Report: YouTube becoming a major platform for viewing news
by Lesley Lanir (Guest contributor/Digital Journalist)
Bought by Google in 2006 for $1.65 billion in stock, YouTube has changed from being a place for uploading videos, to a popular news site for news organizations, and professional and citizen journalists.
Pew Research Center’s Project for Excellence in Journalism examined 15 months’ worth of the most popular news videos on YouTube’s “news & politics” channel from January 2011 to March 2012.
The PEJ team began by tracking 295 news videos during the 15-month period. However, 35 videos were removed from YouTube before the research was completed, so a sample of 260 videos was used.
For each week, the researchers identified the five most weekly videos that received the most views and looked into:
• video type and length
• popular topics
• the producers
• who uploaded them
Popular videos topics were Japan’s Earthquake and Tsunami, Russian Elections and Middle East Unrest.
The results of the research showed that citizens are uploading their own news video creations and are also avidly viewing and sharing videos produced by professionals.
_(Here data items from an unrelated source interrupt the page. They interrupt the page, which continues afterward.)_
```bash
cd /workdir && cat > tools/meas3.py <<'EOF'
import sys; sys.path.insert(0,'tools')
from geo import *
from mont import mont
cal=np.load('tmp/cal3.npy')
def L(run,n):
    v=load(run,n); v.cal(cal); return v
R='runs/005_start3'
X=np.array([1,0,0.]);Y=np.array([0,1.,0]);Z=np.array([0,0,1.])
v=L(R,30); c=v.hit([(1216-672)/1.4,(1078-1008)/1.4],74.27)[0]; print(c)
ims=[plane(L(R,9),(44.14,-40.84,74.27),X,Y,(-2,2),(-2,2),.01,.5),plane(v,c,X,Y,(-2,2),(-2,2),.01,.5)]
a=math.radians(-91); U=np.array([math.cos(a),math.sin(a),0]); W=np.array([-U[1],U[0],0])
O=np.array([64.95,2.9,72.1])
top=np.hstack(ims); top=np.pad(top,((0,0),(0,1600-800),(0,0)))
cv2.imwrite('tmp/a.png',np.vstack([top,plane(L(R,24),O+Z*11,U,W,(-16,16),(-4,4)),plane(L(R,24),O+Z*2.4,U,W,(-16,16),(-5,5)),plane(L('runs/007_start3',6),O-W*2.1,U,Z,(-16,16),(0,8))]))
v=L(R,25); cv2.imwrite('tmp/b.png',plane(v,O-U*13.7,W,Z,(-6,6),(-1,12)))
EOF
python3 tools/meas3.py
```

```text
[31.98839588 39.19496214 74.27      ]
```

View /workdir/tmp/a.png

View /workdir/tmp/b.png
Almost 40% of the most watched videos were identified as from citizens.
It was also seen that news organizations are using ‘citizen content’ within their reports and that clear ethical standards have not been developed on how to correctly attribute the video content being uploaded and shared.
The researchers also noted that:
• News organizations sometimes post content filmed by citizen eyewitnesses without attribution.
• Citizens are posting copyrighted material without permission and the origin of some material cannot be identified.
All this can lead to falsified news reports with the viewers having no way of verifying what they are watching.
PEJ listed the following as the key findings of their study:
• Popular news videos tend to depict natural disasters or political upheaval.
• News events are short-lived but they can outperform even the biggest entertainment videos.
• Citizens play a significant role in supplying and producing footage.
• Citizens are also responsible for posting a lot of the videos originally produced by news outlets.
• Personalities are not a main driver of the top news videos.
• Unlike in traditional TV news, the length of the most popular news videos on YouTube vary greatly.
Digital Journal contacted Amy Mitchell, Deputy Director of Pew Research Center’s PEJ to find out more.
Why do you think people are turning to YouTube for News videos?
The YouTube platform offers a new form of video journalism. Individuals can bear witness to events in a new and powerful way. As with other social and web-based media it also allows people to watch these moments on their own agenda, and to share them with others.
Are you surprised at the type of news videos being viewed?
There is a wide variety of videos in the mix of most viewed across these 15 months. In some cases they are major international events that were also covered heavily in the mainstream media. But in other cases, they demonstrate the way that as in blogs and other social media more obscure events can quickly gather massive interest. One element that was rather consistent was the event be centered around events rather than people – which supports the idea of bearing witness to events. Fully 65% of the videos studied did not feature any one individual.
Are you surprised at the types of videos available, the quality etc.
One finding that stood out was the complex interplay between citizens and news organizations. All stages of the process—Capture, production, posting– the data show both citizens and news organizations involved in different ways depending on the video and the news events. There is also a solid mix of raw footage and edited, with citizens and news organizations offering a mix of both.
Do you think adding a video enhances interest and pumps up views no matter what the news story?
It is unwise to make vast generalizations like that. Certainly certain events are more visually oriented than others and there are hundreds and thousands of videos that attract very few viewers. That said, more and more, producers of information are thinking about a multi-media approach, using all four methods of consuming information: visual, audio, text-based and graphical.
Do you think more people in the future would rather watch videos than news on TV?
Again, I would prefer not to answer such general questions like that. Network news offers something different than videos on YouTube and there are still somewhere around 20 million people watching network evening news daily.